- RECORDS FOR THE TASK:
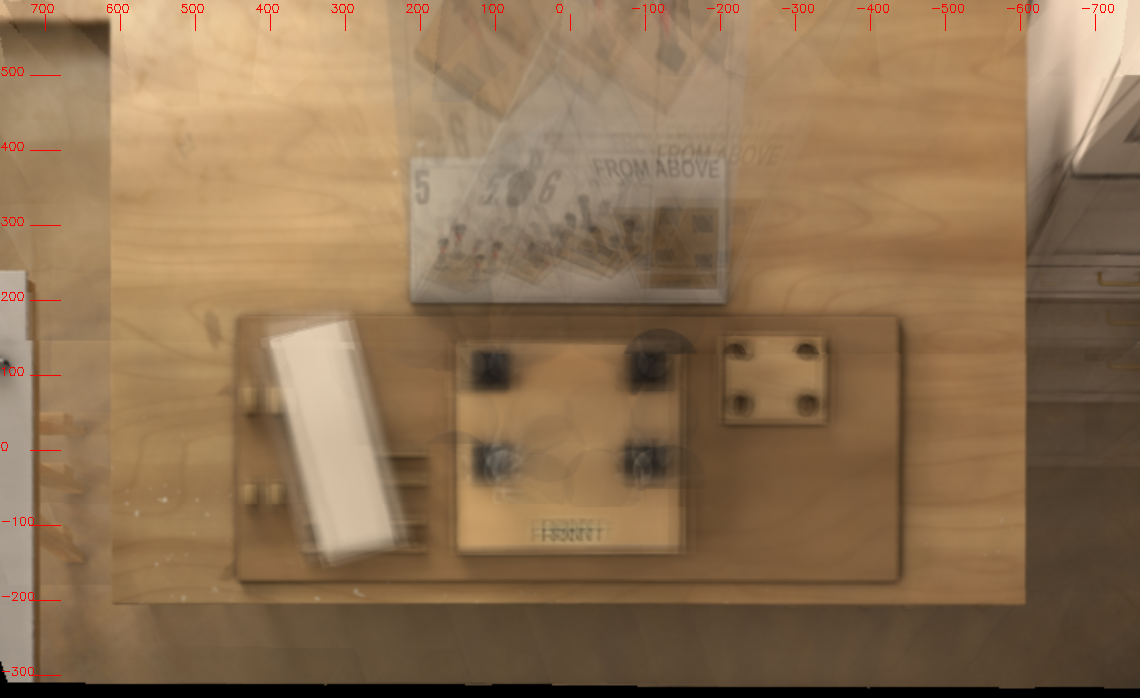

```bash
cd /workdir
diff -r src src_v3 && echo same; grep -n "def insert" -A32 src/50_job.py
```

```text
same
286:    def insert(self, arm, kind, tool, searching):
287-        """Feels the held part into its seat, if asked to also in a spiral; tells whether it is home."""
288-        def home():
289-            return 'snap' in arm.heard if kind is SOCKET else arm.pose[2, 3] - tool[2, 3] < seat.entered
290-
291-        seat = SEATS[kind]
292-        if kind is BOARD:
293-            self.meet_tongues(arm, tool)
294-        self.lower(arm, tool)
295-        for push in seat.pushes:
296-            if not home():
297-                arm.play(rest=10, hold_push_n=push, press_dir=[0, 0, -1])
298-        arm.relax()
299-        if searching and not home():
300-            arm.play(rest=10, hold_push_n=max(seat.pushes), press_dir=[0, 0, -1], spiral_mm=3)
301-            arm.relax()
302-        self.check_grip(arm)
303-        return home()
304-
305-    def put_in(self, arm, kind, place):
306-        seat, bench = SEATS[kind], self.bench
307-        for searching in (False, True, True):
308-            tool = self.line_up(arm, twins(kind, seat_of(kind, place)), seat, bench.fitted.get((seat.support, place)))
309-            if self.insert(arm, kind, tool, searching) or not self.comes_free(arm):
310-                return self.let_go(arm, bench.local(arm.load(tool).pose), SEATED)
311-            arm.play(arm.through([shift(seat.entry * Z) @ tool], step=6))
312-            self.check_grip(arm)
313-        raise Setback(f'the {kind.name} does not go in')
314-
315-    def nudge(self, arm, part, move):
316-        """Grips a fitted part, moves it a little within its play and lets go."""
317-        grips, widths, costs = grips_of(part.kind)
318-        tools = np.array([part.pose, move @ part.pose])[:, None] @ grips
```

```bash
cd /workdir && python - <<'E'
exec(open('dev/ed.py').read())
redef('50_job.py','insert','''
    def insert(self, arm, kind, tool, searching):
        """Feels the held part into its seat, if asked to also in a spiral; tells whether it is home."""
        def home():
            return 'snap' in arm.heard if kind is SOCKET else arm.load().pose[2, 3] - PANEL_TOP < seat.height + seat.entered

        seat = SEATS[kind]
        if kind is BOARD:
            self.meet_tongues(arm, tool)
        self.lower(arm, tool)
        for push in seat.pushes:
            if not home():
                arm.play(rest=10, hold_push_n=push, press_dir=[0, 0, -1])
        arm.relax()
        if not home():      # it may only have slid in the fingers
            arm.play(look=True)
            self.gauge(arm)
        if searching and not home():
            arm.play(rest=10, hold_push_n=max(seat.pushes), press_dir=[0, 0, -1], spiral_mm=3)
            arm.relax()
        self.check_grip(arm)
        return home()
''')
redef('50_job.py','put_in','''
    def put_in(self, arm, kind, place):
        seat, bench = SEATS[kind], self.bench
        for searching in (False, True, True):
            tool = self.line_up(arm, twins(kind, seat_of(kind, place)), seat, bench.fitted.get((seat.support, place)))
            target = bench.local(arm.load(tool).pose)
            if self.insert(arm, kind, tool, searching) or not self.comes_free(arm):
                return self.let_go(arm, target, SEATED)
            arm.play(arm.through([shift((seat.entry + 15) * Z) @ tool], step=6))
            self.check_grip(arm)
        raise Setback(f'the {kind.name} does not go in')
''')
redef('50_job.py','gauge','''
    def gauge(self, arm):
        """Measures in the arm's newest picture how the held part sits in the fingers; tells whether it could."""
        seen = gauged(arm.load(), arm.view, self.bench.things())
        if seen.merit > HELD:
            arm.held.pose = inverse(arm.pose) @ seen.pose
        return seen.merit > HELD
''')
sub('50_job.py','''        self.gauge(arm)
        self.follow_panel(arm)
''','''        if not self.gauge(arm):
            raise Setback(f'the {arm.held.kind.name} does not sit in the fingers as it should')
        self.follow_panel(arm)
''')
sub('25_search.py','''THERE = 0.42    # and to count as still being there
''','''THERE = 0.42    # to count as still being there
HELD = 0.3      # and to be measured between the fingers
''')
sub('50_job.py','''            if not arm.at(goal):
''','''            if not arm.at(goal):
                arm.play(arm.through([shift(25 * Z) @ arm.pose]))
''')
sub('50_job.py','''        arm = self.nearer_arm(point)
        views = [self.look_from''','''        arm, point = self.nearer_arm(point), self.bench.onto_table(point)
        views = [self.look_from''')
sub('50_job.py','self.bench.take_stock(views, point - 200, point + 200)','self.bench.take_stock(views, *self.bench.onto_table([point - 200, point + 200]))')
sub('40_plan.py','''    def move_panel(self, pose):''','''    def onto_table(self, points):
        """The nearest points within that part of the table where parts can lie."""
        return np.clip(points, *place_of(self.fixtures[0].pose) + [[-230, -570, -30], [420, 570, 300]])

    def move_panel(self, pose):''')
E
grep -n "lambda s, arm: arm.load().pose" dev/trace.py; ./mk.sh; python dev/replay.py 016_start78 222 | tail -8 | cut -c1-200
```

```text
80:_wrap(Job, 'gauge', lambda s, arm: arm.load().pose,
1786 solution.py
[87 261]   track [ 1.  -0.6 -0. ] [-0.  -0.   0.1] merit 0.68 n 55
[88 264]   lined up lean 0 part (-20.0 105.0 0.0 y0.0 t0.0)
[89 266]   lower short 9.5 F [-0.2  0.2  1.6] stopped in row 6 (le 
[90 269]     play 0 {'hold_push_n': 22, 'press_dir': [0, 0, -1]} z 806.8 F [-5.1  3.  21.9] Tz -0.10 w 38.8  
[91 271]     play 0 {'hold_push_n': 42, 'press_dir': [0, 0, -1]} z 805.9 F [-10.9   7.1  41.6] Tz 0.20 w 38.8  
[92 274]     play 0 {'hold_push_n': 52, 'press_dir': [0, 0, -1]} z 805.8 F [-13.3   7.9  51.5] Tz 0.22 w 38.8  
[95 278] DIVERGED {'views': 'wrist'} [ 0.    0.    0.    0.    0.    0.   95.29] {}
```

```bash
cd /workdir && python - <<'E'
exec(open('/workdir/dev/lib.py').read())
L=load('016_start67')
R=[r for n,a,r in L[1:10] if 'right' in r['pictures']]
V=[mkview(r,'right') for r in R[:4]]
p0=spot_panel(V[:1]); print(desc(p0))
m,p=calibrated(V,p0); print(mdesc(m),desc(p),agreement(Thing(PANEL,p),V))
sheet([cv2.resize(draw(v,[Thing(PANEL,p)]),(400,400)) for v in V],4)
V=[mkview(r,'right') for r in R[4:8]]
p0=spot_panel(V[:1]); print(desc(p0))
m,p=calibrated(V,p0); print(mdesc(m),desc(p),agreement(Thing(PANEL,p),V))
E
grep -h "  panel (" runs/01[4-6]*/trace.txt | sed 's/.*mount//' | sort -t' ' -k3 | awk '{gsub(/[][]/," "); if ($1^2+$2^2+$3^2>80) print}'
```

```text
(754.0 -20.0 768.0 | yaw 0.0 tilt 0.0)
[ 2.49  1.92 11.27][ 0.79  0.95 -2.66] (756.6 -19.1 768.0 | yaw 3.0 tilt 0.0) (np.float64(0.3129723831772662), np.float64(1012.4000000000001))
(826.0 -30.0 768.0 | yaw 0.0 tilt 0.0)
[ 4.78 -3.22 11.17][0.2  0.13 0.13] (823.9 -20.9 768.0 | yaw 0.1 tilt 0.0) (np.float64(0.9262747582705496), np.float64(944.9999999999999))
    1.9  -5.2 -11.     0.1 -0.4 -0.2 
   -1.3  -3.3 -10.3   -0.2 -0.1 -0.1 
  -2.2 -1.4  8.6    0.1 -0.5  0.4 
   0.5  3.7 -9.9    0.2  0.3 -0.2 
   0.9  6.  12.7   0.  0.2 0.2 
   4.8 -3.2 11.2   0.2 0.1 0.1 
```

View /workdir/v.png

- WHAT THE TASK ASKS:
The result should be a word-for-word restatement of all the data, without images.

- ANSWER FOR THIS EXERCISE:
```bash
cd /workdir
diff -r src src_v3 && echo same; grep -n "def insert" -A32 src/50_job.py
```

```text
same
286:    def insert(self, arm, kind, tool, searching):
287-        """Feels the held part into its seat, if asked to also in a spiral; tells whether it is home."""
288-        def home():
289-            return 'snap' in arm.heard if kind is SOCKET else arm.pose[2, 3] - tool[2, 3] < seat.entered
290-
291-        seat = SEATS[kind]
292-        if kind is BOARD:
293-            self.meet_tongues(arm, tool)
294-        self.lower(arm, tool)
295-        for push in seat.pushes:
296-            if not home():
297-                arm.play(rest=10, hold_push_n=push, press_dir=[0, 0, -1])
298-        arm.relax()
299-        if searching and not home():
300-            arm.play(rest=10, hold_push_n=max(seat.pushes), press_dir=[0, 0, -1], spiral_mm=3)
301-            arm.relax()
302-        self.check_grip(arm)
303-        return home()
304-
305-    def put_in(self, arm, kind, place):
306-        seat, bench = SEATS[kind], self.bench
307-        for searching in (False, True, True):
308-            tool = self.line_up(arm, twins(kind, seat_of(kind, place)), seat, bench.fitted.get((seat.support, place)))
309-            if self.insert(arm, kind, tool, searching) or not self.comes_free(arm):
310-                return self.let_go(arm, bench.local(arm.load(tool).pose), SEATED)
311-            arm.play(arm.through([shift(seat.entry * Z) @ tool], step=6))
312-            self.check_grip(arm)
313-        raise Setback(f'the {kind.name} does not go in')
314-
315-    def nudge(self, arm, part, move):
316-        """Grips a fitted part, moves it a little within its play and lets go."""
317-        grips, widths, costs = grips_of(part.kind)
318-        tools = np.array([part.pose, move @ part.pose])[:, None] @ grips
```

```bash
cd /workdir && python - <<'E'
exec(open('dev/ed.py').read())
redef('50_job.py','insert','''
    def insert(self, arm, kind, tool, searching):
        """Feels the held part into its seat, if asked to also in a spiral; tells whether it is home."""
        def home():
            return 'snap' in arm.heard if kind is SOCKET else arm.load().pose[2, 3] - PANEL_TOP < seat.height + seat.entered

        seat = SEATS[kind]
        if kind is BOARD:
            self.meet_tongues(arm, tool)
        self.lower(arm, tool)
        for push in seat.pushes:
            if not home():
                arm.play(rest=10, hold_push_n=push, press_dir=[0, 0, -1])
        arm.relax()
        if not home():      # it may only have slid in the fingers
            arm.play(look=True)
            self.gauge(arm)
        if searching and not home():
            arm.play(rest=10, hold_push_n=max(seat.pushes), press_dir=[0, 0, -1], spiral_mm=3)
            arm.relax()
        self.check_grip(arm)
        return home()
''')
redef('50_job.py','put_in','''
    def put_in(self, arm, kind, place):
        seat, bench = SEATS[kind], self.bench
        for searching in (False, True, True):
            tool = self.line_up(arm, twins(kind, seat_of(kind, place)), seat, bench.fitted.get((seat.support, place)))
            target = bench.local(arm.load(tool).pose)
            if self.insert(arm, kind, tool, searching) or not self.comes_free(arm):
                return self.let_go(arm, target, SEATED)
            arm.play(arm.through([shift((seat.entry + 15) * Z) @ tool], step=6))
            self.check_grip(arm)
        raise Setback(f'the {kind.name} does not go in')
''')
redef('50_job.py','gauge','''
    def gauge(self, arm):
        """Measures in the arm's newest picture how the held part sits in the fingers; tells whether it could."""
        seen = gauged(arm.load(), arm.view, self.bench.things())
        if seen.merit > HELD:
            arm.held.pose = inverse(arm.pose) @ seen.pose
        return seen.merit > HELD
''')
sub('50_job.py','''        self.gauge(arm)
        self.follow_panel(arm)
''','''        if not self.gauge(arm):
            raise Setback(f'the {arm.held.kind.name} does not sit in the fingers as it should')
        self.follow_panel(arm)
''')
sub('25_search.py','''THERE = 0.42    # and to count as still being there
''','''THERE = 0.42    # to count as still being there
HELD = 0.3      # and to be measured between the fingers
''')
sub('50_job.py','''            if not arm.at(goal):
''','''            if not arm.at(goal):
                arm.play(arm.through([shift(25 * Z) @ arm.pose]))
''')
sub('50_job.py','''        arm = self.nearer_arm(point)
        views = [self.look_from''','''        arm, point = self.nearer_arm(point), self.bench.onto_table(point)
        views = [self.look_from''')
sub('50_job.py','self.bench.take_stock(views, point - 200, point + 200)','self.bench.take_stock(views, *self.bench.onto_table([point - 200, point + 200]))')
sub('40_plan.py','''    def move_panel(self, pose):''','''    def onto_table(self, points):
        """The nearest points within that part of the table where parts can lie."""
        return np.clip(points, *place_of(self.fixtures[0].pose) + [[-230, -570, -30], [420, 570, 300]])

    def move_panel(self, pose):''')
E
grep -n "lambda s, arm: arm.load().pose" dev/trace.py; ./mk.sh; python dev/replay.py 016_start78 222 | tail -8 | cut -c1-200
```

```text
80:_wrap(Job, 'gauge', lambda s, arm: arm.load().pose,
1786 solution.py
[87 261]   track [ 1.  -0.6 -0. ] [-0.  -0.   0.1] merit 0.68 n 55
[88 264]   lined up lean 0 part (-20.0 105.0 0.0 y0.0 t0.0)
[89 266]   lower short 9.5 F [-0.2  0.2  1.6] stopped in row 6 (le 
[90 269]     play 0 {'hold_push_n': 22, 'press_dir': [0, 0, -1]} z 806.8 F [-5.1  3.  21.9] Tz -0.10 w 38.8  
[91 271]     play 0 {'hold_push_n': 42, 'press_dir': [0, 0, -1]} z 805.9 F [-10.9   7.1  41.6] Tz 0.20 w 38.8  
[92 274]     play 0 {'hold_push_n': 52, 'press_dir': [0, 0, -1]} z 805.8 F [-13.3   7.9  51.5] Tz 0.22 w 38.8  
[95 278] DIVERGED {'views': 'wrist'} [ 0.    0.    0.    0.    0.    0.   95.29] {}
```

```bash
cd /workdir && python - <<'E'
exec(open('/workdir/dev/lib.py').read())
L=load('016_start67')
R=[r for n,a,r in L[1:10] if 'right' in r['pictures']]
V=[mkview(r,'right') for r in R[:4]]
p0=spot_panel(V[:1]); print(desc(p0))
m,p=calibrated(V,p0); print(mdesc(m),desc(p),agreement(Thing(PANEL,p),V))
sheet([cv2.resize(draw(v,[Thing(PANEL,p)]),(400,400)) for v in V],4)
V=[mkview(r,'right') for r in R[4:8]]
p0=spot_panel(V[:1]); print(desc(p0))
m,p=calibrated(V,p0); print(mdesc(m),desc(p),agreement(Thing(PANEL,p),V))
E
grep -h "  panel (" runs/01[4-6]*/trace.txt | sed 's/.*mount//' | sort -t' ' -k3 | awk '{gsub(/[][]/," "); if ($1^2+$2^2+$3^2>80) print}'
```

```text
(754.0 -20.0 768.0 | yaw 0.0 tilt 0.0)
[ 2.49  1.92 11.27][ 0.79  0.95 -2.66] (756.6 -19.1 768.0 | yaw 3.0 tilt 0.0) (np.float64(0.3129723831772662), np.float64(1012.4000000000001))
(826.0 -30.0 768.0 | yaw 0.0 tilt 0.0)
[ 4.78 -3.22 11.17][0.2  0.13 0.13] (823.9 -20.9 768.0 | yaw 0.1 tilt 0.0) (np.float64(0.9262747582705496), np.float64(944.9999999999999))
    1.9  -5.2 -11.     0.1 -0.4 -0.2 
   -1.3  -3.3 -10.3   -0.2 -0.1 -0.1 
  -2.2 -1.4  8.6    0.1 -0.5  0.4 
   0.5  3.7 -9.9    0.2  0.3 -0.2 
   0.9  6.  12.7   0.  0.2 0.2 
   4.8 -3.2 11.2   0.2 0.1 0.1 
```

View /workdir/v.png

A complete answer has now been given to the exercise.